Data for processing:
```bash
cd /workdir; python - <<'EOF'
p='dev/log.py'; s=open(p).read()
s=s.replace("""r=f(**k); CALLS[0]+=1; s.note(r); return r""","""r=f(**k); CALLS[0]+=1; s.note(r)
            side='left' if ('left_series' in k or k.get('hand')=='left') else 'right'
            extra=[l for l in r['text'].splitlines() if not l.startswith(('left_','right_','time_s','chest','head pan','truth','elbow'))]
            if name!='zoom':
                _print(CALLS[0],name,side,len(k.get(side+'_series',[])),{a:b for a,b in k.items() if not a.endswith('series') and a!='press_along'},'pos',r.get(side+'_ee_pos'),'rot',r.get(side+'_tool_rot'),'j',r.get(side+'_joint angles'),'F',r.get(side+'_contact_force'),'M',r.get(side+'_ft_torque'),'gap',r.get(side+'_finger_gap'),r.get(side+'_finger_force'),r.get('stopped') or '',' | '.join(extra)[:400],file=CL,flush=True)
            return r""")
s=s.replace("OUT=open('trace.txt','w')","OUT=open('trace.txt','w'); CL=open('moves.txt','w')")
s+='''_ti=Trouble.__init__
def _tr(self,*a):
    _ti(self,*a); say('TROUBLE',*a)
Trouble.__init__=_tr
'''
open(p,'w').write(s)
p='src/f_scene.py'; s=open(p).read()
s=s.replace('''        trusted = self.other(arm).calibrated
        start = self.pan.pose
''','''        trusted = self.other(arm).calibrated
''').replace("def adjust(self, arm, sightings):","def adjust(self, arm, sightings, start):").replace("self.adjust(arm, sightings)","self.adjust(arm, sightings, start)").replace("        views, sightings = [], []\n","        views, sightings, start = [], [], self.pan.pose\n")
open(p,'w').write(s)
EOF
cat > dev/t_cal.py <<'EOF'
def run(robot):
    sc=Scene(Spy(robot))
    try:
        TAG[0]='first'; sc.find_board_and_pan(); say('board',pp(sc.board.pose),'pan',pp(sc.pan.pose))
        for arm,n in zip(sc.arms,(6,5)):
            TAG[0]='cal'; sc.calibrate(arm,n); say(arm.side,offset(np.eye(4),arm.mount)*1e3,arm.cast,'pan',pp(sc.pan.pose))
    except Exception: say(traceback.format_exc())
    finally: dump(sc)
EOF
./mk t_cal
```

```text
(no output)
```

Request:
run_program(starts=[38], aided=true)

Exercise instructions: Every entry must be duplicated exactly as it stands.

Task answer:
```bash
cd /workdir; python - <<'EOF'
p='dev/log.py'; s=open(p).read()
s=s.replace("""r=f(**k); CALLS[0]+=1; s.note(r); return r""","""r=f(**k); CALLS[0]+=1; s.note(r)
            side='left' if ('left_series' in k or k.get('hand')=='left') else 'right'
            extra=[l for l in r['text'].splitlines() if not l.startswith(('left_','right_','time_s','chest','head pan','truth','elbow'))]
            if name!='zoom':
                _print(CALLS[0],name,side,len(k.get(side+'_series',[])),{a:b for a,b in k.items() if not a.endswith('series') and a!='press_along'},'pos',r.get(side+'_ee_pos'),'rot',r.get(side+'_tool_rot'),'j',r.get(side+'_joint angles'),'F',r.get(side+'_contact_force'),'M',r.get(side+'_ft_torque'),'gap',r.get(side+'_finger_gap'),r.get(side+'_finger_force'),r.get('stopped') or '',' | '.join(extra)[:400],file=CL,flush=True)
            return r""")
s=s.replace("OUT=open('trace.txt','w')","OUT=open('trace.txt','w'); CL=open('moves.txt','w')")
s+='''_ti=Trouble.__init__
def _tr(self,*a):
    _ti(self,*a); say('TROUBLE',*a)
Trouble.__init__=_tr
'''
open(p,'w').write(s)
p='src/f_scene.py'; s=open(p).read()
s=s.replace('''        trusted = self.other(arm).calibrated
        start = self.pan.pose
''','''        trusted = self.other(arm).calibrated
''').replace("def adjust(self, arm, sightings):","def adjust(self, arm, sightings, start):").replace("self.adjust(arm, sightings)","self.adjust(arm, sightings, start)").replace("        views, sightings = [], []\n","        views, sightings, start = [], [], self.pan.pose\n")
open(p,'w').write(s)
EOF
cat > dev/t_cal.py <<'EOF'
def run(robot):
    sc=Scene(Spy(robot))
    try:
        TAG[0]='first'; sc.find_board_and_pan(); say('board',pp(sc.board.pose),'pan',pp(sc.pan.pose))
        for arm,n in zip(sc.arms,(6,5)):
            TAG[0]='cal'; sc.calibrate(arm,n); say(arm.side,offset(np.eye(4),arm.mount)*1e3,arm.cast,'pan',pp(sc.pan.pose))
    except Exception: say(traceback.format_exc())
    finally: dump(sc)
EOF
./mk t_cal
```

```text
(no output)
```

Request:
run_program(starts=[38], aided=true)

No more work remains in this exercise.